Sen. Blumenthal joins chorus offering robocall remedy with ROBOCOP Act
Americans received roughly 47.8 billion robocalls last year, nearly half of them were from scammers

Sen. Richard Blumenthal was the latest in a chorus of lawmakers from both parties to decry robocalls, an irritant that afflicts nearly anyone in the U.S. who owns a mobile phone.
The Connecticut Democrat on Monday reintroduced the so-called ROBOCOP Act that would require mobile phone companies to provide free robocall-blocking technology to their customers.
“Households across the country are harangued daily by millions of robocalls — calls that at best are a nuisance, and at worst threaten unsuspecting consumers with financial scams,” Blumenthal said in a statement last year when he introduced the bill with Democratic California Rep. Jackie Speier.
“The ROBOCOP Act restores power to consumers by requiring phone companies to provide effective technology that blocks unwanted calls at no cost to the consumer,” Blumenthal said.
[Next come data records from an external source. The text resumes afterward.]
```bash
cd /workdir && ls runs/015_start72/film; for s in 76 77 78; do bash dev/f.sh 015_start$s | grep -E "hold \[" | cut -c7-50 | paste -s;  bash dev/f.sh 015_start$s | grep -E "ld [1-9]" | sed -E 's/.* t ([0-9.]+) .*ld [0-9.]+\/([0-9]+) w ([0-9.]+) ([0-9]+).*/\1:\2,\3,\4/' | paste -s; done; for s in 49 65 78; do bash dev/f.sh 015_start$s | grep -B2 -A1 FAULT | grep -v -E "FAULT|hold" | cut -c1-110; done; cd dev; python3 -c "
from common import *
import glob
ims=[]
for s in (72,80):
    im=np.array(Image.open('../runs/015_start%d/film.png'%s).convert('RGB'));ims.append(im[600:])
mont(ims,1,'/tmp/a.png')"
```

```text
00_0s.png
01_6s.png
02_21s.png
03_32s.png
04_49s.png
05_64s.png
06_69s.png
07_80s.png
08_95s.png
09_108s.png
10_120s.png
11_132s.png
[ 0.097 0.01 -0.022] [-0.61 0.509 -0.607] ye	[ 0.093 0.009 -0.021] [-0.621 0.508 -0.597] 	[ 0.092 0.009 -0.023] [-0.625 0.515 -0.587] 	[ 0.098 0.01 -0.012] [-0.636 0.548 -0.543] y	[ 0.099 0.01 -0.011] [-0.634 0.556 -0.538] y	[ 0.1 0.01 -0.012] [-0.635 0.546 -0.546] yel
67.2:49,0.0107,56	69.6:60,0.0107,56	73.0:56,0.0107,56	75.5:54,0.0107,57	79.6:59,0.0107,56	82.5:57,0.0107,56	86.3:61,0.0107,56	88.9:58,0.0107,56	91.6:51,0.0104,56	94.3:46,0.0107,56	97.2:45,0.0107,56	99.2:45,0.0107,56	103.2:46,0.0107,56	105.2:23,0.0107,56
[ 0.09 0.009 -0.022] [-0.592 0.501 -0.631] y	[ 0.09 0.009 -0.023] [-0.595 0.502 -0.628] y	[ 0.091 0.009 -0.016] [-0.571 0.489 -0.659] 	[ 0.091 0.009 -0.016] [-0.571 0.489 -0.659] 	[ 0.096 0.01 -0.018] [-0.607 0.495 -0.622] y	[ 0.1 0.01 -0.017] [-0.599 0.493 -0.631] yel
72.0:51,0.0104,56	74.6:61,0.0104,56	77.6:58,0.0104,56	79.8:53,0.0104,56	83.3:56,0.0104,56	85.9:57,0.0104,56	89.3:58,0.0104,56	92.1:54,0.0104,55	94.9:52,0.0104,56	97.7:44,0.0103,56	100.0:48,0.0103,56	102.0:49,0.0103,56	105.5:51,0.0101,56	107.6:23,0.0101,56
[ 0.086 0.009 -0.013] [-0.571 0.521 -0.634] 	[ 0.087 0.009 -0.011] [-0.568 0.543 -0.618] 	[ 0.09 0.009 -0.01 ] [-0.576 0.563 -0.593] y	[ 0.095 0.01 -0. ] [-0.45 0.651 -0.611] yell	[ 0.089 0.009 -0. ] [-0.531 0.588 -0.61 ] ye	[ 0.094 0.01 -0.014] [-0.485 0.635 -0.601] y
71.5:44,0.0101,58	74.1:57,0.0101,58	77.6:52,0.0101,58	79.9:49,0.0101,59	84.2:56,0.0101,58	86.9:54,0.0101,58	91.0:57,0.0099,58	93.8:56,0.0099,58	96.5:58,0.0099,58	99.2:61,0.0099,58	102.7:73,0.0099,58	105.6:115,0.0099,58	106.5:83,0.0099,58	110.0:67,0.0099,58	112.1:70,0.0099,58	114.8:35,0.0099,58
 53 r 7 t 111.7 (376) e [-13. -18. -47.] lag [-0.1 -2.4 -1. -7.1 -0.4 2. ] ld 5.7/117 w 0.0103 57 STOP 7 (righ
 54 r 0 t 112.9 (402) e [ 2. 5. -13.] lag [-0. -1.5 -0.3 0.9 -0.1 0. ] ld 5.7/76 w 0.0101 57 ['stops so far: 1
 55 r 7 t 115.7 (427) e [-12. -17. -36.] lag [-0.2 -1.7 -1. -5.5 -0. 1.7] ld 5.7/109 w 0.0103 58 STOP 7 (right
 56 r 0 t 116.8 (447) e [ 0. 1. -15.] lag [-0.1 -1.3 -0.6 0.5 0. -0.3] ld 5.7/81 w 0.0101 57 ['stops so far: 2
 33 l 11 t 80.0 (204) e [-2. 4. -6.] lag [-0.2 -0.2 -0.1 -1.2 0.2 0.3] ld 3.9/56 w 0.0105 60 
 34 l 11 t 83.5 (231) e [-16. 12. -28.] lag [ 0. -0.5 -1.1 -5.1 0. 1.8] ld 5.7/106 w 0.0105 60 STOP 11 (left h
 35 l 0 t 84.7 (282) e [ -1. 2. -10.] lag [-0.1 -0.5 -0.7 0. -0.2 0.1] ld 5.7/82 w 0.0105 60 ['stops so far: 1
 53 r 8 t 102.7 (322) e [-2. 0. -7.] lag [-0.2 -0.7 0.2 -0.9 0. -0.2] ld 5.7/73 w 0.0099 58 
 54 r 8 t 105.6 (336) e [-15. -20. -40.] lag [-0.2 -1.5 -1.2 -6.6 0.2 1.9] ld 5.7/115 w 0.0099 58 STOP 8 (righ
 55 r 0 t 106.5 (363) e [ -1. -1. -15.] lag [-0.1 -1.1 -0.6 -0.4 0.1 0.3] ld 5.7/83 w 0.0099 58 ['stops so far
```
Lawmakers in both chambers have recently introduced a spate of bills to strengthen the authority of federal agencies like the Federal Trade Commission and the Federal Communications Commission to crack down on pesky — and sometimes illegal — robocalls amid a surge of consumer complaints in recent years.
Americans were on the receiving end of 47.8 billion robocalls last year.
Nearly half of those were from scammers, who bilk an estimated $350 million from people with mobile phones each year.
The Telephone Robocall Abuse Criminal Enforcement and Deterrence (TRACED) Act, reintroduced last week by Sens. John Thune, R-S.D., and Ed Markey, D-Mass., would improve enforcement of the Communications Act of 1934 by lengthening the statue of limitations from one to three years for violations.
The bill would also ramp up civil penalties to $10,000 per call, require service providers to adopt technology authenticating phone calls before they reach consumers’ phones and charge the FCC with implementing more rules around consumer protection.
A bipartisan group of House members put forward more limited legislation earlier this year to create a fact-finding interagency body called the Spam Calls Task Force — to be led by the attorney general and the FCC — to weigh solutions and “consider if increased criminal penalties or fines would serve as deterrent.”
Last week, the Senate Commerce Subcommittee on Communications, Technology, Innovation, and the Internet held a hearing on ways to combat robocalls.
Emily Kopp contributed to this report.